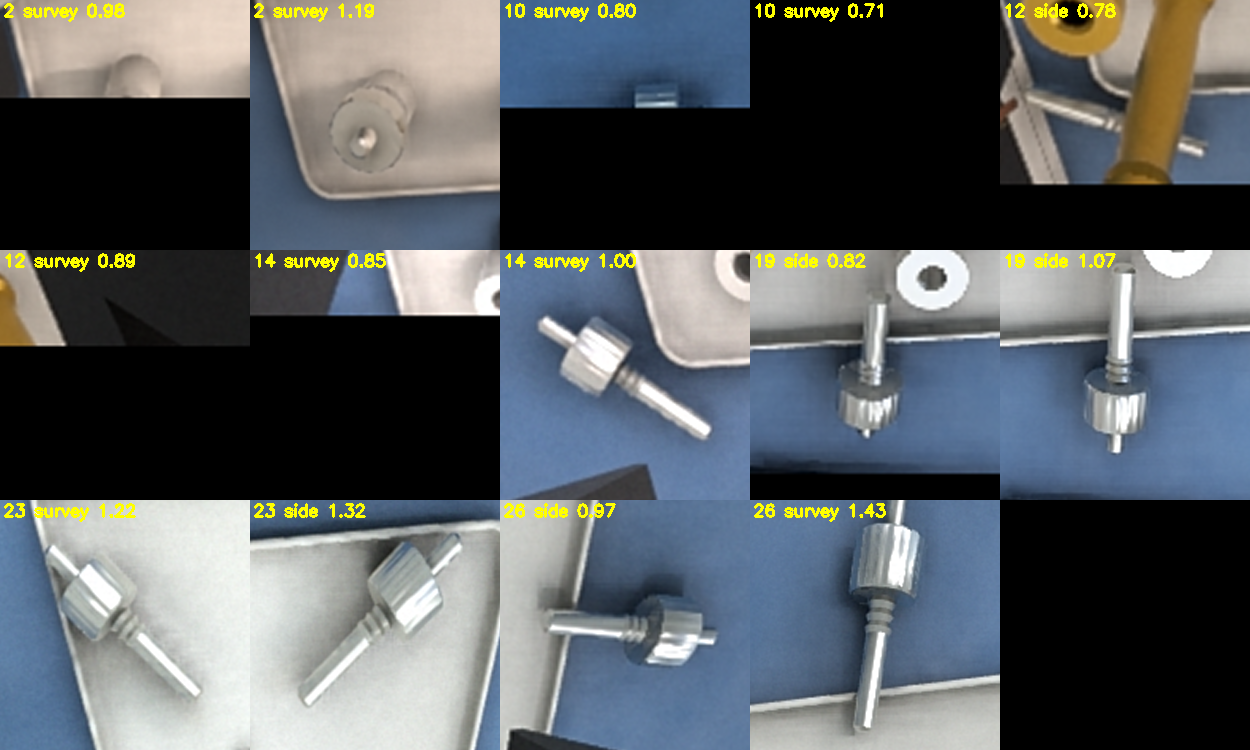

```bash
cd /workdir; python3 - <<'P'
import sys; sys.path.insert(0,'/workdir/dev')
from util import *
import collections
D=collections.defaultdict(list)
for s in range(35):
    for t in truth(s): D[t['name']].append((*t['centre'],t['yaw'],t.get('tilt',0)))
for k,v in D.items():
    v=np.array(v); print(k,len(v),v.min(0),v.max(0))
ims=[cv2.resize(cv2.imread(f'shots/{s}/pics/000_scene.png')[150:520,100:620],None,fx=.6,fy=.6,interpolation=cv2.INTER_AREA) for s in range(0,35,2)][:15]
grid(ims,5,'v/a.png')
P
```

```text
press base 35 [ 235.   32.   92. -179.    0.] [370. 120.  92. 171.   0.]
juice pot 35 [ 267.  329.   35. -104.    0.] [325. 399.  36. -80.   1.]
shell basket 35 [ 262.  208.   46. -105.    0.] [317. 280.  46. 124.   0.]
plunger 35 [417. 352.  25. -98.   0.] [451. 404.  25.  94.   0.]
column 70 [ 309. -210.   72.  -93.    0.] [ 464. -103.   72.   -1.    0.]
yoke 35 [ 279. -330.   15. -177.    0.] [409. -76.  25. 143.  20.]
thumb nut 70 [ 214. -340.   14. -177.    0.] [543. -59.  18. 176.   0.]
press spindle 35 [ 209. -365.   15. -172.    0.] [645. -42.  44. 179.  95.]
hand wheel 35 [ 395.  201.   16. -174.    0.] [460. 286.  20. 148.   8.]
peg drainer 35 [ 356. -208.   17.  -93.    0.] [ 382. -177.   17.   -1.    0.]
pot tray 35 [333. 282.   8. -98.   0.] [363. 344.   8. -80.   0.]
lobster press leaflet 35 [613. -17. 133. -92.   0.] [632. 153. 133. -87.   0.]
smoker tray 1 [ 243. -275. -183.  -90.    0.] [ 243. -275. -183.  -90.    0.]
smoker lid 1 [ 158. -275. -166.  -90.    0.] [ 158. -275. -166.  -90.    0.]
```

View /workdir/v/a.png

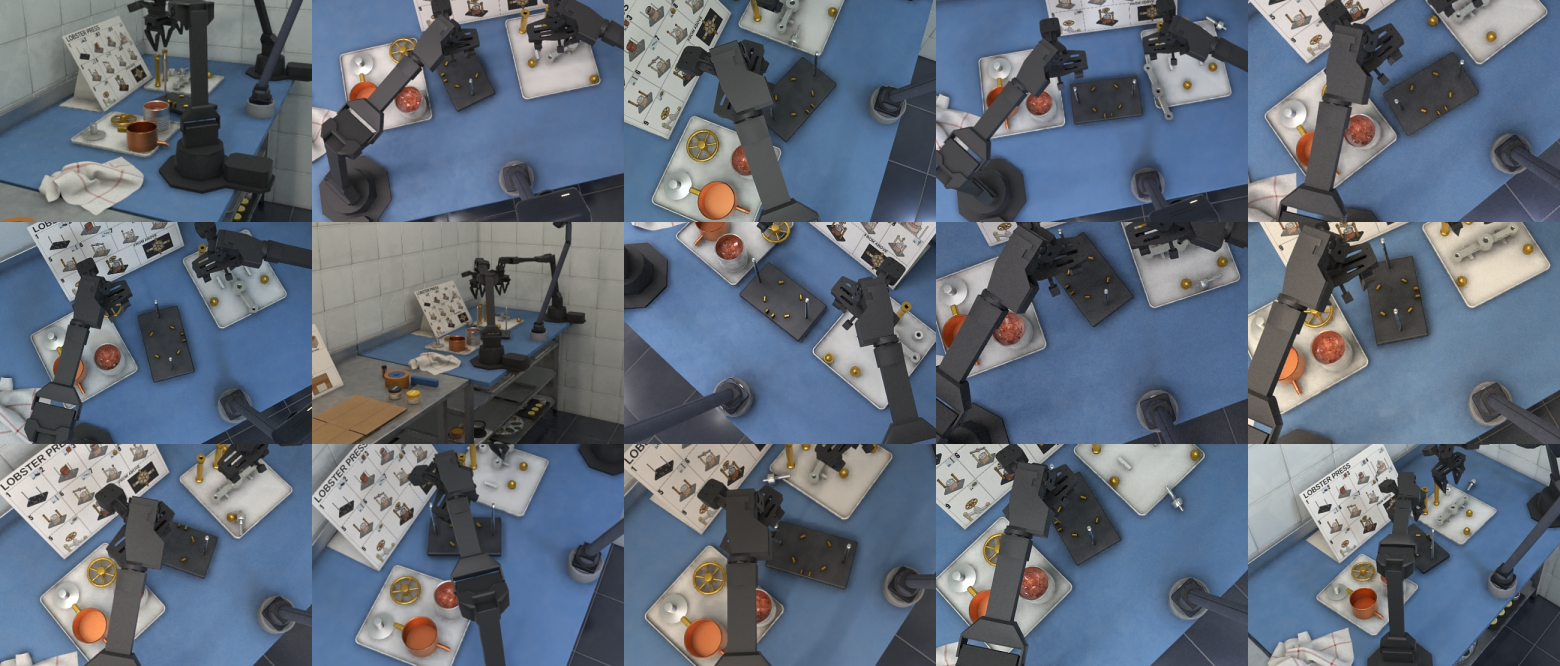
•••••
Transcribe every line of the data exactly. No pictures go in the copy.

```bash
cd /workdir; python3 - <<'P'
import sys; sys.path.insert(0,'/workdir/dev')
from util import *
import collections
D=collections.defaultdict(list)
for s in range(35):
    for t in truth(s): D[t['name']].append((*t['centre'],t['yaw'],t.get('tilt',0)))
for k,v in D.items():
    v=np.array(v); print(k,len(v),v.min(0),v.max(0))
ims=[cv2.resize(cv2.imread(f'shots/{s}/pics/000_scene.png')[150:520,100:620],None,fx=.6,fy=.6,interpolation=cv2.INTER_AREA) for s in range(0,35,2)][:15]
grid(ims,5,'v/a.png')
P
```

```text
press base 35 [ 235.   32.   92. -179.    0.] [370. 120.  92. 171.   0.]
juice pot 35 [ 267.  329.   35. -104.    0.] [325. 399.  36. -80.   1.]
shell basket 35 [ 262.  208.   46. -105.    0.] [317. 280.  46. 124.   0.]
plunger 35 [417. 352.  25. -98.   0.] [451. 404.  25.  94.   0.]
column 70 [ 309. -210.   72.  -93.    0.] [ 464. -103.   72.   -1.    0.]
yoke 35 [ 279. -330.   15. -177.    0.] [409. -76.  25. 143.  20.]
thumb nut 70 [ 214. -340.   14. -177.    0.] [543. -59.  18. 176.   0.]
press spindle 35 [ 209. -365.   15. -172.    0.] [645. -42.  44. 179.  95.]
hand wheel 35 [ 395.  201.   16. -174.    0.] [460. 286.  20. 148.   8.]
peg drainer 35 [ 356. -208.   17.  -93.    0.] [ 382. -177.   17.   -1.    0.]
pot tray 35 [333. 282.   8. -98.   0.] [363. 344.   8. -80.   0.]
lobster press leaflet 35 [613. -17. 133. -92.   0.] [632. 153. 133. -87.   0.]
smoker tray 1 [ 243. -275. -183.  -90.    0.] [ 243. -275. -183.  -90.    0.]
smoker lid 1 [ 158. -275. -166.  -90.    0.] [ 158. -275. -166.  -90.    0.]
```

View /workdir/v/a.png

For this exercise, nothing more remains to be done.